Peter Peine, einst Dreher, sägt das ganze Jahr. „Für einige Weihnachtsmärkte“, sagt er. „Nach Orsoy komme ich besonders gerne.“ Ob hölzerner Baum- und Fensterschmuck oder Krippenzubehör, Peine hatte alles im Angebot. Wenn Weihnachten vorbei ist, fängt er schon mit dem Sägen für das nächste Jahr an. In der Kirche gab es bei Chorgesang oder Posaunenschall modischen Schmuck. Kirsten Pops, Dauergast in Orsoy, wächst künstlerisch über sich hinaus: Ihr Schmuck, ob Glas, Keramik, Eifeler Lava oder aus selbst gemachten Filz beeindruckte. Künstlerisch ging es es im Alten Rathaus zu: Das Orsoyer Kunstspektrum gehört längst zum Adventsmarkt, bot zum sechsten Mal von Gemälden bis Skulpturen Hobbykünstlern der Region eine Plattform. „174 Werke sind heute ausgestellt“, sagte Edith Beck-Kowollik, die mit Heide Mischke die zweimal jährlich stattfindenden Ausstellungen organisiert. Schon jetzt hatten sich 16 Künstler für das kommende Jahr eingetragen. Literarisch trumpfte der Verein LeseLust auf. Etliche Meter maßen die Tische und Regale mit Büchern, die Orsoyer gespendet hatten, manches Buch noch eingeschweißt, nagelneu. Mehr als 2000 Bücher warteten auf neue Nutzer - gegen eine Spende für LeseLust.

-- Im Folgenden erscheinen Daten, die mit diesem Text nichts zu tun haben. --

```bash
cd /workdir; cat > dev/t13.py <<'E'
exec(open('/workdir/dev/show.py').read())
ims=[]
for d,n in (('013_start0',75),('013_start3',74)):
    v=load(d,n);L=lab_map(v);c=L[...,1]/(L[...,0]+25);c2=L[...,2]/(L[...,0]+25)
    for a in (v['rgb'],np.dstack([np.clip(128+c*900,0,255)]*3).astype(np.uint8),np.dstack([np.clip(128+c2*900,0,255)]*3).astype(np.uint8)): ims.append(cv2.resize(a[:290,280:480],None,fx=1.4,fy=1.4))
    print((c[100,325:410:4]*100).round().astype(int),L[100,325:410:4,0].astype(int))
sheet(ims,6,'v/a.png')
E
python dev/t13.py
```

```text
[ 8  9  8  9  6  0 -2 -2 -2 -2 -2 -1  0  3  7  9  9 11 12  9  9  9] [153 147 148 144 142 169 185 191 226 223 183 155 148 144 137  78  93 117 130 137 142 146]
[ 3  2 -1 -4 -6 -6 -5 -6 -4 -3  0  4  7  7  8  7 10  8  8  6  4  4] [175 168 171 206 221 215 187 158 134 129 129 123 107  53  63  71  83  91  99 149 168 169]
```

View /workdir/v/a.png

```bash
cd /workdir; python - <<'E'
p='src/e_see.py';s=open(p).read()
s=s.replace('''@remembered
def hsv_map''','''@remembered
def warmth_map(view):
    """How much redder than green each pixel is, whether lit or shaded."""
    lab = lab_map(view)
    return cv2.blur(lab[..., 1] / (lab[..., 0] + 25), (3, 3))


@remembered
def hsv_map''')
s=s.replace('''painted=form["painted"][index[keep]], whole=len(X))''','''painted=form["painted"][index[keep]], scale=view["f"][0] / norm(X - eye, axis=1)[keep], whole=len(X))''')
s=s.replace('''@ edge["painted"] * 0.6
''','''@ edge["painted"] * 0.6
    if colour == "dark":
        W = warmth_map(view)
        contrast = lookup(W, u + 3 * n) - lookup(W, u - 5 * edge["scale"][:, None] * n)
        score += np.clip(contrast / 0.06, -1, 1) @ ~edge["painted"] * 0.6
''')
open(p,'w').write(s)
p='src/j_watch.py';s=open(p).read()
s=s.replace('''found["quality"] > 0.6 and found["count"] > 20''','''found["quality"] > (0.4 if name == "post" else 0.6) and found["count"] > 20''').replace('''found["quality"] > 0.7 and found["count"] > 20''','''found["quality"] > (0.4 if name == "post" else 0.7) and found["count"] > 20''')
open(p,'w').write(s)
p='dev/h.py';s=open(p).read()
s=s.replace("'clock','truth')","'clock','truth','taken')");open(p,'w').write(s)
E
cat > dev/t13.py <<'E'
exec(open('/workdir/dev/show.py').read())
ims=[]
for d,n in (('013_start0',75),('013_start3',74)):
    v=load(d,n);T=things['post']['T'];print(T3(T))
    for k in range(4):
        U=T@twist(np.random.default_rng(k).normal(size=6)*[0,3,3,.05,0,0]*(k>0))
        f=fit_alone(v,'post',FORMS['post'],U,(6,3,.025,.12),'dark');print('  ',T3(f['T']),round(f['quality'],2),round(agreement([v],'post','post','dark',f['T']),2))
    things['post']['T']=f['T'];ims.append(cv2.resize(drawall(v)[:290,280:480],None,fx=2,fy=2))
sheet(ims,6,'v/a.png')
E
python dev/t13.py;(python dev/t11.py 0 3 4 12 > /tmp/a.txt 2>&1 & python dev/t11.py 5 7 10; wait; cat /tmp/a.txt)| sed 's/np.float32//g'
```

Nur auf der Kuhstraße blieb es ruhig. Orsoys Geschäftsleute, sonst auch mit Ständen präsent, glänzten durch Abwesenheit. Nicht mal eine Hand voll hatte geöffnet. Wer geöffnet hatte, wartete mit besonderen Angeboten auf. Wie der Salon Elisabeth. Jeden Haarschnitt gab es für zehn Euro, den Glühwein gratis dazu. Und Plätzchen satt.